Accelerating AI use cases across our product portfolio, that’s what you should expect to see. New joint engineering resources working on difficult problems together. It couldn’t come soon enough to infuse AI across our portfolio. When I say AI, I look at it across four different dimensions.

The first is, how do you make your products better using AI? You’ve already seen some of the benefits of this in Veeam Backup & Replication v12.3, which we released on Dec. 3. We launched AI-based malware detection, as well as IOC [indicators of compromise] protection where we apply AI to different file patterns and usage patterns and predict behavior and get ready before a breach actually happens.

The second way we’re looking at it is how can we empower our customers better? This is where the Veeam AI Digital Assistant or Veeam Copilot across our Veeam Data Cloud backup-as-a-service platform [are key]. We are using AI to actually create solutions to empower our customers in a conversational way to do their jobs better.
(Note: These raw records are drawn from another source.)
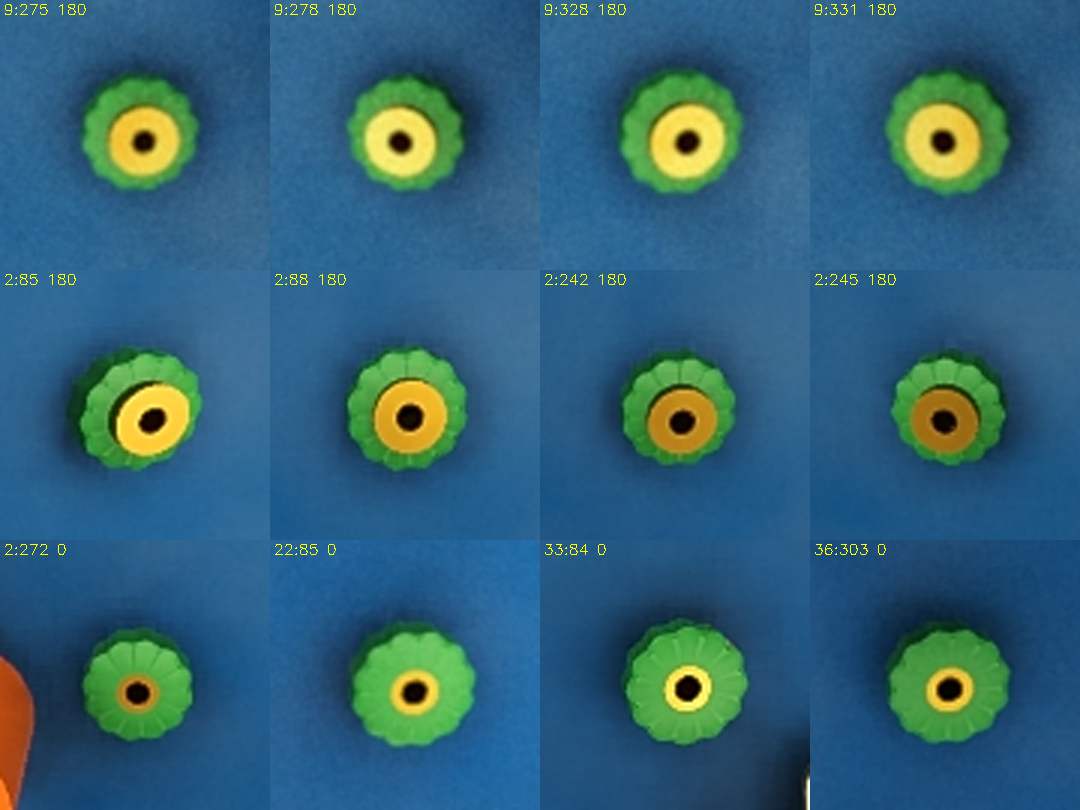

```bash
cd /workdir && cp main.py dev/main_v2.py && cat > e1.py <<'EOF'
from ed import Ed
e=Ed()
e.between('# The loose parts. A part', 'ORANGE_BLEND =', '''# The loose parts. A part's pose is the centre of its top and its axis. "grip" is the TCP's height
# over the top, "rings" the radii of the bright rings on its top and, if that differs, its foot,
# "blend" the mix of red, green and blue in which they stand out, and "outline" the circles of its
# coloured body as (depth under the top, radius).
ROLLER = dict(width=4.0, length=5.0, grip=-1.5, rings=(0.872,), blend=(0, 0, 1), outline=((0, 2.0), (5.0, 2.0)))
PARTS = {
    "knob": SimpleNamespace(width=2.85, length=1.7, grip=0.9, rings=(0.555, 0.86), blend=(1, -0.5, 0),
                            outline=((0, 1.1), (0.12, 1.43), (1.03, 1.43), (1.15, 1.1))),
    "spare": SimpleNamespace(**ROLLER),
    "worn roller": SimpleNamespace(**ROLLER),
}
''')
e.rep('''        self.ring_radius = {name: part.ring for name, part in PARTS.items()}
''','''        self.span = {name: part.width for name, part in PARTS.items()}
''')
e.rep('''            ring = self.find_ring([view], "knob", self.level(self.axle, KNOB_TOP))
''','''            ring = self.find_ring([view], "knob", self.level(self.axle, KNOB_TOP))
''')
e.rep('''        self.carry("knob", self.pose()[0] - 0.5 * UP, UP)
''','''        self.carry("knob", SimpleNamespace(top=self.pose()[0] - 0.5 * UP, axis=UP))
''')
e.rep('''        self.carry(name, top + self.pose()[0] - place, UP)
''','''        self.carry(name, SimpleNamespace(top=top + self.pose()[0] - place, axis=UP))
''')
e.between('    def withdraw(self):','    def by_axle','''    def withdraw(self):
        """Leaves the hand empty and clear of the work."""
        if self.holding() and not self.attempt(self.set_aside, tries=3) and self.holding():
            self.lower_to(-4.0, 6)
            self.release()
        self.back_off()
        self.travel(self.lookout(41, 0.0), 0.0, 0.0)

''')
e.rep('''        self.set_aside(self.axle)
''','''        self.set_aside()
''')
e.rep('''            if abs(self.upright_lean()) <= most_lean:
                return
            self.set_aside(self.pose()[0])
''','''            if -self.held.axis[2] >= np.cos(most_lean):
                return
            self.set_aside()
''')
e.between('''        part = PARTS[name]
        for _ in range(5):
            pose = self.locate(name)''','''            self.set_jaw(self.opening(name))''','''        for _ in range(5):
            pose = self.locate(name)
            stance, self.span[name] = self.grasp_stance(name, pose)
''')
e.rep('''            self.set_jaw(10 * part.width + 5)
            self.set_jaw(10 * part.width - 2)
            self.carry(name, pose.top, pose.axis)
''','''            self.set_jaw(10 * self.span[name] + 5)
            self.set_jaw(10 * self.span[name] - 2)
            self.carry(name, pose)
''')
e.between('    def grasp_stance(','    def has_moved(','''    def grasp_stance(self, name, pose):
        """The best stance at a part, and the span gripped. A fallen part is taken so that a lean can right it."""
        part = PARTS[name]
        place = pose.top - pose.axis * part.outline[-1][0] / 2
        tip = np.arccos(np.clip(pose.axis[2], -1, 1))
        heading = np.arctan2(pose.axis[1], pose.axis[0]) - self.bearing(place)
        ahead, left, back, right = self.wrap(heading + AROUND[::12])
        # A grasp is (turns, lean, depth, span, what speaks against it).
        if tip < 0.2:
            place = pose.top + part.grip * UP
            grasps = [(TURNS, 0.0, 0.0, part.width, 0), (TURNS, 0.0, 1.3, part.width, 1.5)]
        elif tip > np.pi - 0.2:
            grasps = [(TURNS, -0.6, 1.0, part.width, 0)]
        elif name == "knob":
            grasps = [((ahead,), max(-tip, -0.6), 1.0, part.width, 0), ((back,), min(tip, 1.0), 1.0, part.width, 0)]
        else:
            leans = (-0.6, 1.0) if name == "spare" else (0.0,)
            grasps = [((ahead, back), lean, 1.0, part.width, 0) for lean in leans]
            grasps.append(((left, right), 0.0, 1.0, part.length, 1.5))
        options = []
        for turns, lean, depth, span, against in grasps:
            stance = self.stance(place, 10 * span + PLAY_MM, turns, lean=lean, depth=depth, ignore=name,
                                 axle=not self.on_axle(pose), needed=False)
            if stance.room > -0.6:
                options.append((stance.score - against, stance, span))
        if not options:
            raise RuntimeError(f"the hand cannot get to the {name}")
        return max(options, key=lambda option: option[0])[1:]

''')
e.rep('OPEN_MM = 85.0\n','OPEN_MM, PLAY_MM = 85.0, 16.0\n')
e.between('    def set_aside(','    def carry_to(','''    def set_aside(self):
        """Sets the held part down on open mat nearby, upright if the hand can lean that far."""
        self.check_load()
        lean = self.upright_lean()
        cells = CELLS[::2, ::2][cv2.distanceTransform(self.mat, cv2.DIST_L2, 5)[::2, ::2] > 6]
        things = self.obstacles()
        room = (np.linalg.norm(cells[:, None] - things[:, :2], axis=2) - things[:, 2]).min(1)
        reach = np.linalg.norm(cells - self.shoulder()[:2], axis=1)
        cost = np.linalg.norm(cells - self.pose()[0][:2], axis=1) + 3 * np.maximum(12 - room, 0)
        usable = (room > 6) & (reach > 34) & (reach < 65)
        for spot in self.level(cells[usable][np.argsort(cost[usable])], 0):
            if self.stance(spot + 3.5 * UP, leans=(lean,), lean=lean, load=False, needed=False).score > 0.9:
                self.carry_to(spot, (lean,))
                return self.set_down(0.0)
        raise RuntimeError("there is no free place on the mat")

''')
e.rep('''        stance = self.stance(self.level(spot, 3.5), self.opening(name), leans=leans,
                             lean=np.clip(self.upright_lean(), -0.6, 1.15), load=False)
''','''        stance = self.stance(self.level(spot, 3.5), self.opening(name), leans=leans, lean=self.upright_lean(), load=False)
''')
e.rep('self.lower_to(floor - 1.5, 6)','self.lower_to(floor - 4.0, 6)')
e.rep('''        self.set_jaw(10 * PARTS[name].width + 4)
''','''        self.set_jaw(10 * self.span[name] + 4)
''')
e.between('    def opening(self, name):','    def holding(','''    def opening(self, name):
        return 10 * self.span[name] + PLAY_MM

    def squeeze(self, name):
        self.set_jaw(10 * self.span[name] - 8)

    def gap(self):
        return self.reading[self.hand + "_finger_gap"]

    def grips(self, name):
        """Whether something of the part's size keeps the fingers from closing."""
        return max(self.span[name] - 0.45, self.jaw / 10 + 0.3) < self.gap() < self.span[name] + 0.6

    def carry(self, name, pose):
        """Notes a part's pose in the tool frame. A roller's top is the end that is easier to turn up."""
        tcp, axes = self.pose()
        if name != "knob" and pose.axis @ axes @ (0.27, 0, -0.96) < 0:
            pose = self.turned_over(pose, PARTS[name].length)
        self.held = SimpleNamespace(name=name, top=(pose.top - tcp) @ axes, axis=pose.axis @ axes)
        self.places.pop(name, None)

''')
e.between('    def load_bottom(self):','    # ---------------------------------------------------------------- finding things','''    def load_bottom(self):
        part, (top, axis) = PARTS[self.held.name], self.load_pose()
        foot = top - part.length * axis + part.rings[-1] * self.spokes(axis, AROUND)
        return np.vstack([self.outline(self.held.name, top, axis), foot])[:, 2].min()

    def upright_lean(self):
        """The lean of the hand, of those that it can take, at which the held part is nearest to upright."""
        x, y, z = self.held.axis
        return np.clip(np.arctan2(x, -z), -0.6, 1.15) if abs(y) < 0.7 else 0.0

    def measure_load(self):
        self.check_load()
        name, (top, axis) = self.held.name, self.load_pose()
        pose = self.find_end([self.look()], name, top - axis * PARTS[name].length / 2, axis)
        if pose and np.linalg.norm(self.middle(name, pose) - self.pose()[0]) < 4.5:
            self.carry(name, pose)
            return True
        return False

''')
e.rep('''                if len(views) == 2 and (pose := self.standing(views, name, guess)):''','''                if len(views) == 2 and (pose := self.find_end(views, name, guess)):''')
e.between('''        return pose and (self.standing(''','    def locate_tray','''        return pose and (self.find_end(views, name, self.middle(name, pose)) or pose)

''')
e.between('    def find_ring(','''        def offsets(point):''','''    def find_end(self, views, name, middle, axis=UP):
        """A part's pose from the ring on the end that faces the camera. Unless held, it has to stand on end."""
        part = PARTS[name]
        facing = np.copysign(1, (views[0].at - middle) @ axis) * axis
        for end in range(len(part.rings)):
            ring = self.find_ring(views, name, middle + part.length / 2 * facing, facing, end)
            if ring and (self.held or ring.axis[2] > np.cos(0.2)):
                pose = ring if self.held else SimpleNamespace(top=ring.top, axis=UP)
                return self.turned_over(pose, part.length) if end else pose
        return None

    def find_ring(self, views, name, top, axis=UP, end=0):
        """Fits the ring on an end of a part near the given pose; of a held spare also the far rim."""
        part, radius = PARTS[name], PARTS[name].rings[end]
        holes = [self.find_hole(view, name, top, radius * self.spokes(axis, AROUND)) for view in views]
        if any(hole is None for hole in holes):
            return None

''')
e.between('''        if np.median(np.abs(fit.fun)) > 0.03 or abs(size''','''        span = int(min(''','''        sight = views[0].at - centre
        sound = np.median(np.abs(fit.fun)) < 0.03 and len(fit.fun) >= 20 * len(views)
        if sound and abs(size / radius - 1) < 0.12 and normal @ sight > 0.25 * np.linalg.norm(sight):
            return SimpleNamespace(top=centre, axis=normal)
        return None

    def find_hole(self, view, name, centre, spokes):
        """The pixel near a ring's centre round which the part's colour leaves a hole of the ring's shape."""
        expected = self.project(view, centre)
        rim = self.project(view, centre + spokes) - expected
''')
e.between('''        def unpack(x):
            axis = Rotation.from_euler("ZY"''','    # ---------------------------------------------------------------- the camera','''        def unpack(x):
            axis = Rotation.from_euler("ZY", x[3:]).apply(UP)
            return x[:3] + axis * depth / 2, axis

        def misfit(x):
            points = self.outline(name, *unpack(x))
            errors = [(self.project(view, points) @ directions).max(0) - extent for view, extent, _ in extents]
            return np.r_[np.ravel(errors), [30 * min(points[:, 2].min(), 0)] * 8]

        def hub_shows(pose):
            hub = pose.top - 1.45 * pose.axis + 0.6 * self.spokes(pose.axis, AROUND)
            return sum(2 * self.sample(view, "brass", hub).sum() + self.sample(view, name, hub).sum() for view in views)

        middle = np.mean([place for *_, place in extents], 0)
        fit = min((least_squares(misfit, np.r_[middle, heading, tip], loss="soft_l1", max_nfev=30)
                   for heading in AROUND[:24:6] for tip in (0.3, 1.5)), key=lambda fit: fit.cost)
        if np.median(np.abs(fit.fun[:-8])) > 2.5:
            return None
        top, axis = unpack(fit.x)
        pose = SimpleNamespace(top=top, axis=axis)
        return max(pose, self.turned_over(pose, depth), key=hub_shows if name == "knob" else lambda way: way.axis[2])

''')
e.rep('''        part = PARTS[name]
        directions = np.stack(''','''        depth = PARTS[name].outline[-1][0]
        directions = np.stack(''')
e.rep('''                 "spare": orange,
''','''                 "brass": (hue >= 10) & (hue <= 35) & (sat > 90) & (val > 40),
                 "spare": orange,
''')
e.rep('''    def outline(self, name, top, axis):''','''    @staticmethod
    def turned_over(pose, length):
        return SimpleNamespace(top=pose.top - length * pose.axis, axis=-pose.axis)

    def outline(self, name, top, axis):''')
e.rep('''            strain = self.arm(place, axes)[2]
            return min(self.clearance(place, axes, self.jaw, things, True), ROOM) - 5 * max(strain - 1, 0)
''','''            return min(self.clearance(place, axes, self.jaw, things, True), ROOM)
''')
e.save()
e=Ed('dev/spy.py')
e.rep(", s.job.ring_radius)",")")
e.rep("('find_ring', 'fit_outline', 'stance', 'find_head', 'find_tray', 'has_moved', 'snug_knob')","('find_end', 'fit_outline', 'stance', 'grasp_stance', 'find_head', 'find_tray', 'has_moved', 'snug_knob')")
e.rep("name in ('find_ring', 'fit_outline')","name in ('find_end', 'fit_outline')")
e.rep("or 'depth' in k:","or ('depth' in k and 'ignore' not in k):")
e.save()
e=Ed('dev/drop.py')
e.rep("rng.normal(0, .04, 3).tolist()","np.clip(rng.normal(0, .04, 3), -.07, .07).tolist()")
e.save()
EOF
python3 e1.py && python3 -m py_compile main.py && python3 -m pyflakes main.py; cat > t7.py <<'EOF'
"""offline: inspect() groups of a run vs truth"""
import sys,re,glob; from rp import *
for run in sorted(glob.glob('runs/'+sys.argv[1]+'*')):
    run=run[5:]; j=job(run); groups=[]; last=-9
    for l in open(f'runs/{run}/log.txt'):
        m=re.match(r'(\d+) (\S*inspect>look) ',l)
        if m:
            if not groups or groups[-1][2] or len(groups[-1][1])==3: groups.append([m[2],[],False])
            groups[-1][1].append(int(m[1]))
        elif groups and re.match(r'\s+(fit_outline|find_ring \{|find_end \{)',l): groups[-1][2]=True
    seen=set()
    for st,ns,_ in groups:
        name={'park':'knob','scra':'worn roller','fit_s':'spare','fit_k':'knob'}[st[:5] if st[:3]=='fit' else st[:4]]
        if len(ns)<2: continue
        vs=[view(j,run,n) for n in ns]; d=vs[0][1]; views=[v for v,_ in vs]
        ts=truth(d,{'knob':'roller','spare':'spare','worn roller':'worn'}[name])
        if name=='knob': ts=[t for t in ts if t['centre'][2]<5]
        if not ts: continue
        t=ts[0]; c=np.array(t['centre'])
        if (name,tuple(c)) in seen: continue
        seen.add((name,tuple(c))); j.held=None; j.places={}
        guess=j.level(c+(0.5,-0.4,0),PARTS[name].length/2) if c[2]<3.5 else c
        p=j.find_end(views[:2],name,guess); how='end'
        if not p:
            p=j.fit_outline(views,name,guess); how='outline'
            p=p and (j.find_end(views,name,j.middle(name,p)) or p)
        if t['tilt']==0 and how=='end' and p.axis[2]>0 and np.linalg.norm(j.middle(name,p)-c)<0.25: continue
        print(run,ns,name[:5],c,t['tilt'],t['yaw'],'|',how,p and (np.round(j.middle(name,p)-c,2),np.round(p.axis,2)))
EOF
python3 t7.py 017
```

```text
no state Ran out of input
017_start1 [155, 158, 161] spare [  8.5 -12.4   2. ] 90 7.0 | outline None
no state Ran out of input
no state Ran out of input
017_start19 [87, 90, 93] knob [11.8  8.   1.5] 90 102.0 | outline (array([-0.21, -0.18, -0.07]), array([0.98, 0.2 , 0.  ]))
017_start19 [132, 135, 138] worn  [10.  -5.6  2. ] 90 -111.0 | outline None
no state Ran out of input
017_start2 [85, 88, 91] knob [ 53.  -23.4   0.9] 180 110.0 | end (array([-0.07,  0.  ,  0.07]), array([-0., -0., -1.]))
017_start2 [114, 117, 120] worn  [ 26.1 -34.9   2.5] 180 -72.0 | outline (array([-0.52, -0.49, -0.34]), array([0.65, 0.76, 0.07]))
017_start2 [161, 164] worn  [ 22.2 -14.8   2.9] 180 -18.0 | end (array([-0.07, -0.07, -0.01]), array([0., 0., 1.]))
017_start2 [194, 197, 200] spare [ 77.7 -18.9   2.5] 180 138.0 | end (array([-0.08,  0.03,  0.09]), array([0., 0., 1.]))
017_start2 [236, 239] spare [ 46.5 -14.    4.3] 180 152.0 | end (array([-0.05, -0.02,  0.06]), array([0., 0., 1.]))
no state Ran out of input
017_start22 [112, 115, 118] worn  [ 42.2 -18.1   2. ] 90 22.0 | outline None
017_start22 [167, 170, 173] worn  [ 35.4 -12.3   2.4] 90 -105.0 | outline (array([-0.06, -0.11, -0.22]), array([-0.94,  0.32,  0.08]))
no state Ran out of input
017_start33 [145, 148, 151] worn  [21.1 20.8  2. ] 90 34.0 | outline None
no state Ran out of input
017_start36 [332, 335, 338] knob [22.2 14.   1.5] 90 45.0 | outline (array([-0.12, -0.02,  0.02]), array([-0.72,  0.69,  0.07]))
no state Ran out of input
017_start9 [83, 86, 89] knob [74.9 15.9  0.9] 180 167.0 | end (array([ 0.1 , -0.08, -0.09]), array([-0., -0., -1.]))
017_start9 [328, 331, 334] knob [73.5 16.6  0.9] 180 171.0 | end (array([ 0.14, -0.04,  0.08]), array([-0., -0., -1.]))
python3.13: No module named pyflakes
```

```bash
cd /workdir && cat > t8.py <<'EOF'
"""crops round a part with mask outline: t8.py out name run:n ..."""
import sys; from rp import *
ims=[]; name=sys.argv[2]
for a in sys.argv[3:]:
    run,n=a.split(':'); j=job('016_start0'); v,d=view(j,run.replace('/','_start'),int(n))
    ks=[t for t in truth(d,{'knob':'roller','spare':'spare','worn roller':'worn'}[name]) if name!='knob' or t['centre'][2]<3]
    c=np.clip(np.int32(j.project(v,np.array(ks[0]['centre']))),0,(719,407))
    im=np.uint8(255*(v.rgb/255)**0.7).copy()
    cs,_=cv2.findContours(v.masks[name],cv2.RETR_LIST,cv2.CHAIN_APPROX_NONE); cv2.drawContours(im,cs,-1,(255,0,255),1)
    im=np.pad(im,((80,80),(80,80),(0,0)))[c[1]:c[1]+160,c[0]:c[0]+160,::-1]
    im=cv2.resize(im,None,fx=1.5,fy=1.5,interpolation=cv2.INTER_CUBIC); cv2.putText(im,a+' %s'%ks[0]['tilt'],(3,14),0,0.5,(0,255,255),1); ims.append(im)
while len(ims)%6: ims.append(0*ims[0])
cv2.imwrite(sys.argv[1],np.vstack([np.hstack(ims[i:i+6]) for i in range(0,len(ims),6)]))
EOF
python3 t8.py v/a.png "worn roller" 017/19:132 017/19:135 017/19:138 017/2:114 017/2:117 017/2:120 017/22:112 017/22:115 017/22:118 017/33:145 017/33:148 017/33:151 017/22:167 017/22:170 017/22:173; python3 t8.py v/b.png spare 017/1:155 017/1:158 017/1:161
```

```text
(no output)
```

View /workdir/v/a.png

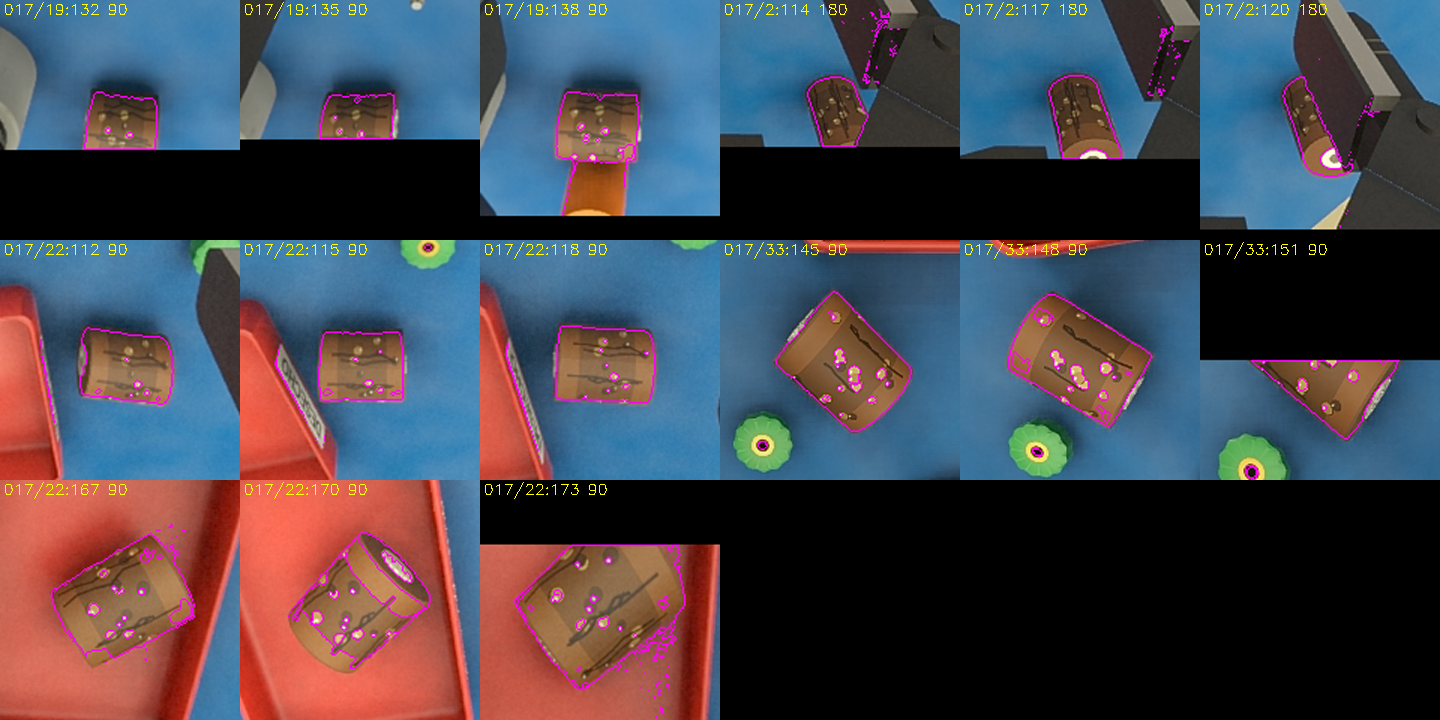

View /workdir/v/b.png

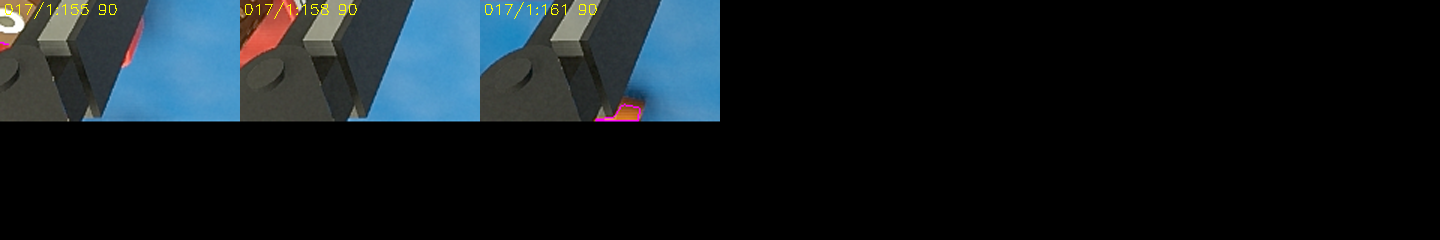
The third thing we do is leverage AI services to create insights from the data itself. We protect close to 18 exabytes to 20 exabytes of data, and we want to create insights from that data that’s easy to understand, such as does a company have the right compliance posture? Are they compliant with GDPR based on what they’re doing? Are there instances of personal information data or sensitive data in their backup data? We want to help understand compliance postures in an easy way by applying AI to backup data.

The fourth thing we are road-mapping and working through now is, at some point, data fuels AI. So if the data is not protected and goes away, it impacts how you leverage AI. If the data is manipulated, you could actually get precisely wrong recommendations from your AI. And so we’re working through what we need to do with LLMs and language models to protect AI itself in the first place.

So expect to see an accelerating velocity of innovation on injecting AI into multiple services across the data resilience solution set.

Veeam is expanding its relationship with Microsoft now, particularly with AI. Are you doing anything similar with Google or Amazon Web Services?

We partner with Google. We partner with AWS. Many customers have Google or AWS as their hyperscaler of choice, and we work with all of them in a pretty meaningful way. And so, yes, we partner across the board with every hyperscaler.

Do you partner with them at the same level as you do with Microsoft?

I would call Microsoft the pinnacle of partnerships for us at Veeam.